Interviewing is hard and stressful, being a reference is essentially interviewing on behalf of somebody else: it's even harder.

Reference calls are a form of due diligence. So far the company is happy enough with the candidate, they're just making sure they haven't overlooked something terrible during the interviews.

Less talking is better than too much talking and risking a misunderstanding that could hurt your former colleague's prospects, it's the same philosophy as an interview with the USCIS if you were lucky enough to go through the experience.

Keep in mind who is calling you: they may be from HR, a manager, director, or even their future direct manager.

I'm not a professional reference call person, so I will only describe what I do and how I approach the process.

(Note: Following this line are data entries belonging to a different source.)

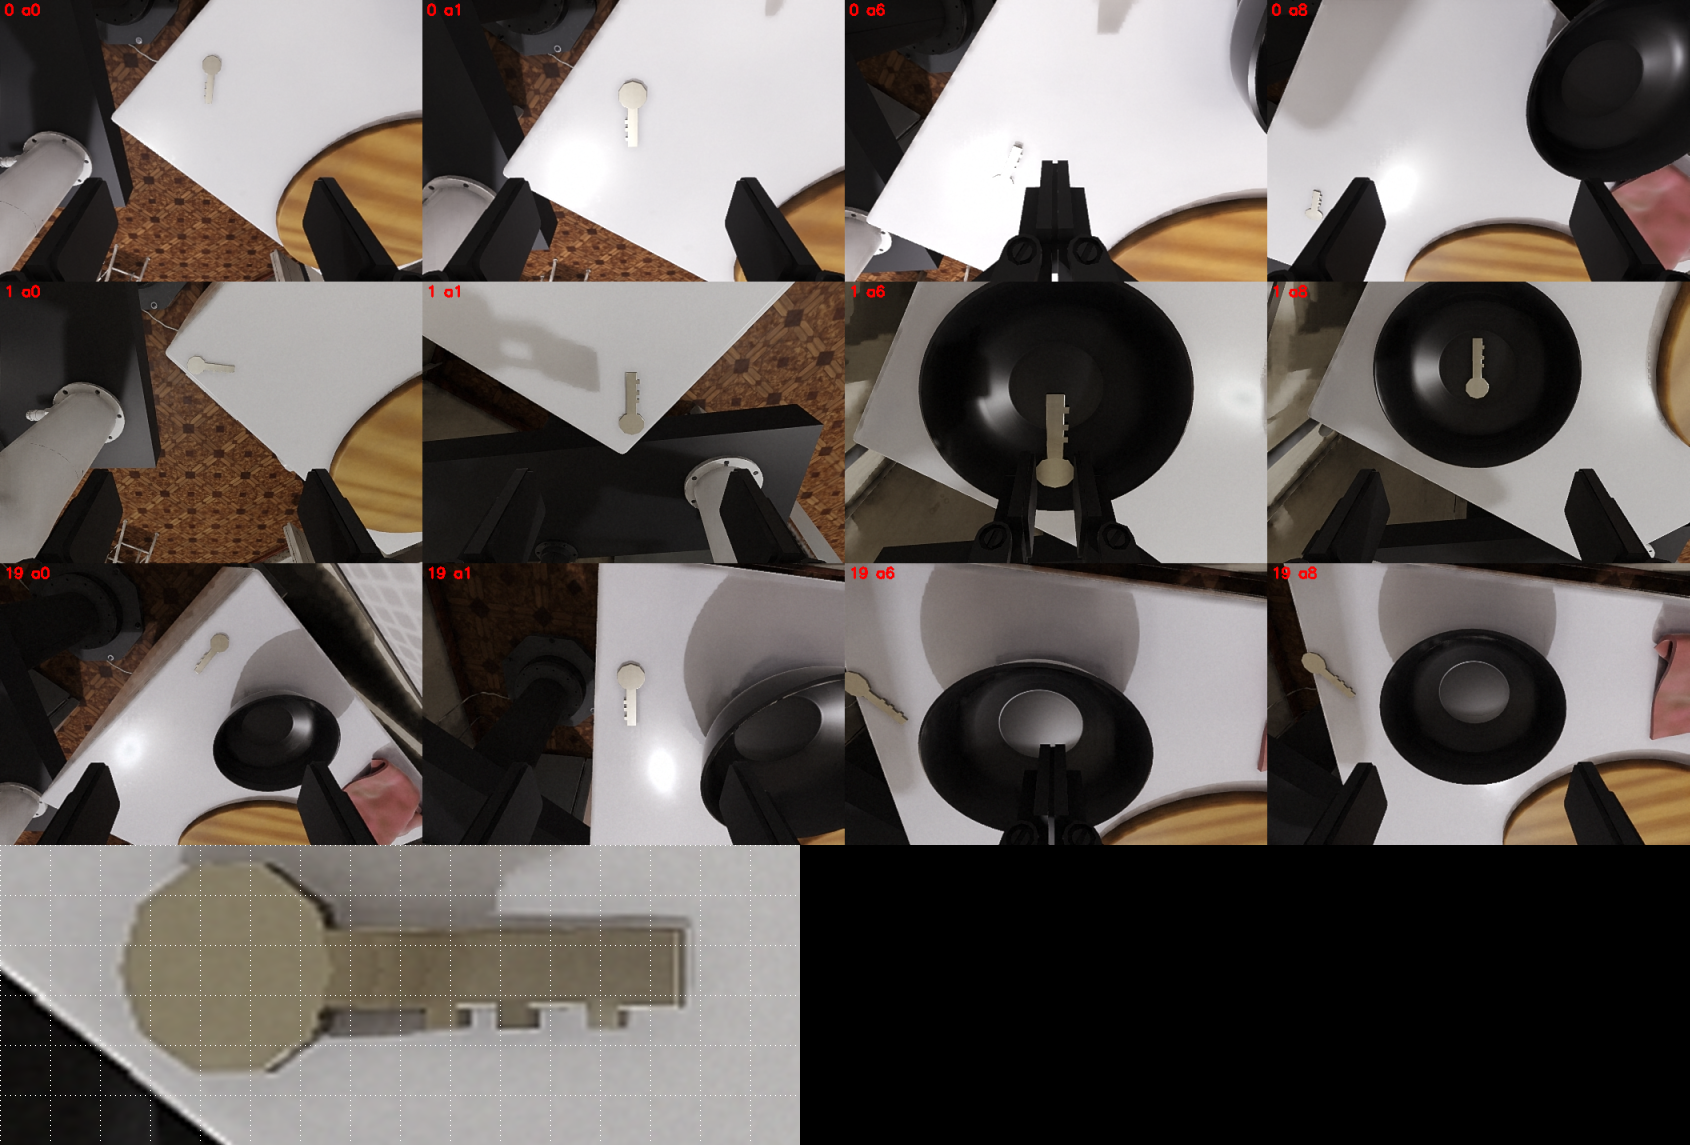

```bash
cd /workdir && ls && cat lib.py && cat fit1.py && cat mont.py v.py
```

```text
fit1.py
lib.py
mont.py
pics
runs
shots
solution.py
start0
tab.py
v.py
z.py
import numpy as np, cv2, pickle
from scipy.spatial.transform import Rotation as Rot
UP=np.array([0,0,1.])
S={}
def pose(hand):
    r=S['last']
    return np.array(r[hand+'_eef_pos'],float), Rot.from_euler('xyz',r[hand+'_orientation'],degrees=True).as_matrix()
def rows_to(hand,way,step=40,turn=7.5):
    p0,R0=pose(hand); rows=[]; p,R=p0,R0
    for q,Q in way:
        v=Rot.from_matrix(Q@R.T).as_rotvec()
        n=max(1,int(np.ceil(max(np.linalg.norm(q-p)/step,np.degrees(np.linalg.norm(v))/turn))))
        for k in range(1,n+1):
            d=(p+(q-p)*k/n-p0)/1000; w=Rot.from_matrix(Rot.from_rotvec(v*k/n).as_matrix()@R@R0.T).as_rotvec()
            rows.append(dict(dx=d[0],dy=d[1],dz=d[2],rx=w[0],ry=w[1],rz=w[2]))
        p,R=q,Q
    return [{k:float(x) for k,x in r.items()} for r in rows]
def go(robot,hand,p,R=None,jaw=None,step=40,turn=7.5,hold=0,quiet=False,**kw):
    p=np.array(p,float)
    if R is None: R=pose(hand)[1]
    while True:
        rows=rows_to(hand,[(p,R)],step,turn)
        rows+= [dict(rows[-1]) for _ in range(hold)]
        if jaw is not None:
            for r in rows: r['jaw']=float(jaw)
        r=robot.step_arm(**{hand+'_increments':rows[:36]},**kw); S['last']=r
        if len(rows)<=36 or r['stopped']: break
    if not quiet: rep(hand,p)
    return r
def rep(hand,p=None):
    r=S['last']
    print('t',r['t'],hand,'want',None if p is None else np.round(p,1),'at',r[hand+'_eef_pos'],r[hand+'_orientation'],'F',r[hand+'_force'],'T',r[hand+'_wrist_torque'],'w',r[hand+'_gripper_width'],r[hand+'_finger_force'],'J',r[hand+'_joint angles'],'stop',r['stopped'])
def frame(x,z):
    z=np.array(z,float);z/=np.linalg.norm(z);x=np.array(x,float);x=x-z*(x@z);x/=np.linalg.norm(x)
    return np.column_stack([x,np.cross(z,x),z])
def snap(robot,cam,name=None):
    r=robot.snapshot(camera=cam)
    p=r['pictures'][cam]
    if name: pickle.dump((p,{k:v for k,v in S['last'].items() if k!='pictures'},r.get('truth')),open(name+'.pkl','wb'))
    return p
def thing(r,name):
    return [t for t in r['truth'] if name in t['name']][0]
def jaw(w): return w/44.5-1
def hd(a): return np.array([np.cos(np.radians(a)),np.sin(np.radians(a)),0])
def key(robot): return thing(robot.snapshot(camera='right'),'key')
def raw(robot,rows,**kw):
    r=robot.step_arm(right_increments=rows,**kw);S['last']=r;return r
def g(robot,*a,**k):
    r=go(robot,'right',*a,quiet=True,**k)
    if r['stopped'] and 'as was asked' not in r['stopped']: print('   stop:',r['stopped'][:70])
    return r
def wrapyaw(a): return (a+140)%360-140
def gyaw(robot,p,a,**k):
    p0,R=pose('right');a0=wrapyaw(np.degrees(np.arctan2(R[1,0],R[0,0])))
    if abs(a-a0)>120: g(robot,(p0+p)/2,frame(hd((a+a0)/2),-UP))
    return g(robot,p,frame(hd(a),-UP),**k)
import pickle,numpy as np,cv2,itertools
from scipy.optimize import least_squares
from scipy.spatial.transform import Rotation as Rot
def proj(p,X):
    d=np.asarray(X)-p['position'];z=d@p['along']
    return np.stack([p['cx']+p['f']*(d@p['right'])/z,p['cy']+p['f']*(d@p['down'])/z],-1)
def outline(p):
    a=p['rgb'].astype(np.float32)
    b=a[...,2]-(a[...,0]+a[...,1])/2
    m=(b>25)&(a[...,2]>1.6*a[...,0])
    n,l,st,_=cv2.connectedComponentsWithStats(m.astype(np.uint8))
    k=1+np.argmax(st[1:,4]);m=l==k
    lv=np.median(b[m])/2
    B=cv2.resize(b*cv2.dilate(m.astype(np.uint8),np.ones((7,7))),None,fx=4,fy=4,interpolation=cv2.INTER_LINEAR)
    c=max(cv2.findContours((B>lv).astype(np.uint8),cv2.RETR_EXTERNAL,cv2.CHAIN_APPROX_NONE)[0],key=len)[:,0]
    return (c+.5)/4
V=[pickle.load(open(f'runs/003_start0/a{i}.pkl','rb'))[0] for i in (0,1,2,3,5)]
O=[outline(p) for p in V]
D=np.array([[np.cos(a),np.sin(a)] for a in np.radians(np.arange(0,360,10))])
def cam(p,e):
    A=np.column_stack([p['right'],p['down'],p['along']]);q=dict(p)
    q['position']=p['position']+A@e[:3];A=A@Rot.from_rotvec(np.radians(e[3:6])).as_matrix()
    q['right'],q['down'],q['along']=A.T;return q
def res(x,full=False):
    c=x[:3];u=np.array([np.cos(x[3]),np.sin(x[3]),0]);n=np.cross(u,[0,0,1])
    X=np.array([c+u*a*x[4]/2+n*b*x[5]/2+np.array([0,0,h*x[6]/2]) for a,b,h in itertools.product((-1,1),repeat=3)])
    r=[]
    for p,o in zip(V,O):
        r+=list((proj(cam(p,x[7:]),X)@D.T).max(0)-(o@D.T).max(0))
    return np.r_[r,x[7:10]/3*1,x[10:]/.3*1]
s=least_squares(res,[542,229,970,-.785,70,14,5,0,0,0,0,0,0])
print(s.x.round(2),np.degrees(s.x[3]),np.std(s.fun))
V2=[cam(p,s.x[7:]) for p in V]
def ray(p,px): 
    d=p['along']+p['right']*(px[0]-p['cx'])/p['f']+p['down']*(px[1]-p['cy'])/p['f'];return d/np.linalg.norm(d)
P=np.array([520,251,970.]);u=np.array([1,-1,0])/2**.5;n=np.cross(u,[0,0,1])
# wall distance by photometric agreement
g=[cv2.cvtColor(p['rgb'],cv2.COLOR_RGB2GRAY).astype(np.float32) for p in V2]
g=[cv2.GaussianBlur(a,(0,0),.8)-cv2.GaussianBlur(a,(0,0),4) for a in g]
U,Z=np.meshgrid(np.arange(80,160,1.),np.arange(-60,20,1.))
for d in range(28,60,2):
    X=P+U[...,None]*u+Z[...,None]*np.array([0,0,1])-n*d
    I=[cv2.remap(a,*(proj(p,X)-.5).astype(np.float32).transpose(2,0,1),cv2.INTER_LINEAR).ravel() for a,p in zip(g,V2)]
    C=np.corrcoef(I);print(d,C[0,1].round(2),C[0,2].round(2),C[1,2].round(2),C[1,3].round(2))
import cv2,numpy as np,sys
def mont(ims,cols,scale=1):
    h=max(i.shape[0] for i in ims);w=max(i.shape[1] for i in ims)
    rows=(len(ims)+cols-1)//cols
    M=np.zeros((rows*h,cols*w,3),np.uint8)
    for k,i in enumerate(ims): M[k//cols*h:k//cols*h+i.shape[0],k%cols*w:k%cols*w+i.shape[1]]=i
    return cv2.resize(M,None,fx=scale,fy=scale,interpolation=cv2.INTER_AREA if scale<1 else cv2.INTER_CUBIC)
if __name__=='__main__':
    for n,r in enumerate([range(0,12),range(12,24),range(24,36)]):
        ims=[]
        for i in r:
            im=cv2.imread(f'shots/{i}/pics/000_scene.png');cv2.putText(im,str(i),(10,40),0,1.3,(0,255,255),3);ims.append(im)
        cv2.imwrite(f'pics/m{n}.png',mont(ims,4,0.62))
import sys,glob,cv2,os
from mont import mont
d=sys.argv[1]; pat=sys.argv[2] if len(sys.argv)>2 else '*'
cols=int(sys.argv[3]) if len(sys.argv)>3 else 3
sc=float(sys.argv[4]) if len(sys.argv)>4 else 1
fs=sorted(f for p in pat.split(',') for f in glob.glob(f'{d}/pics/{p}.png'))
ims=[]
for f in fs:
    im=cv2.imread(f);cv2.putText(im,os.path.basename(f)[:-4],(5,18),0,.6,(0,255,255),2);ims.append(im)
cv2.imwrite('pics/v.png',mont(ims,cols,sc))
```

You're going to spend about an hour to help your former coworker, so feel free to ask them for a little help. When they ask you to be a reference, make sure to thank them, and then ask:

  • what the role is
  • what the company is
  • [if needed] refresh your memory on a couple projects you worked on together

This will help find the angle you should be using when answering questions: if you worked together as an IC, and your former coworker is interviewing for a management position, you will want to emphasize both on technical ability, as well as leadership qualities, reliability, trustworthiness, etc.

I don't make stuff up, but I'm also trying to help my friend get a good offer.

"How long did you work together and in what capacity"

This is the one question you're guaranteed to have to answer. That's a freebie. So you might as well prepare for it.

Variations you can expect:

  • How do you know candidate?
  • In what capacity did you work with candidate?
  • How long did you work with candidate?
  • Can you describe candidate's responsibilities while working with you?
  • What were their title and your title when working together?

Strengths and weaknesses

This is your second freebie.

While many interviewers try to avoid the question directly or find more modern ways of asking, in my experience for reference calls they will ask this question. Just like if you were interviewing for yourself, you want to present actual weaknesses or areas when they could grow, but nothing bad. Avoid anything behavioral or that is typically seen as something you cannot fix or coach. Possible answers:

  • They don't promote their work enough
  • They don't delegate enough
  • They focus too much on the work and not enough on selling it

You want things that are easy for a manager to help with, and that are appropriate for the role/seniority.

"They don't delegate enough" may be ok for a senior engineer, but probably not for a director level position.

Variations:

  • How can I be the best possible manager for candidate?
  • What do you think candidate has grown the most on?
  • What areas if developed further, would have the biggest impact on candidate’s effectiveness?

The Danger Zone™

This is the stuff you don't want to rush when answering:

  • How would you rank candidate relatively to the engineers you’ve worked with in your career? What percentile?

You have to say they're top 25% or above essentially. If you can't say or are not prepared to lie about this, you should have declined to be a reference. Even 25% isn't great, ideally they're something like "top 10 engineers you've worked with".

  • If we hire candidate and in 6 months it doesn't work out, what would you think would be the most likely reason?

Make sure to assume it didn't work out because the candidate was unhappy with the role: "not enough responsibilities", "no challenge", etc. Even if the question is worded in such a way that they imply that the candidate would be underperforming for a reason, turn it into they're underperforming because the new employer isn't a good fit.

  • What do you think is the biggest contribution candidate has made to old company?

This is one of the questions where it would be bad not to have an answer.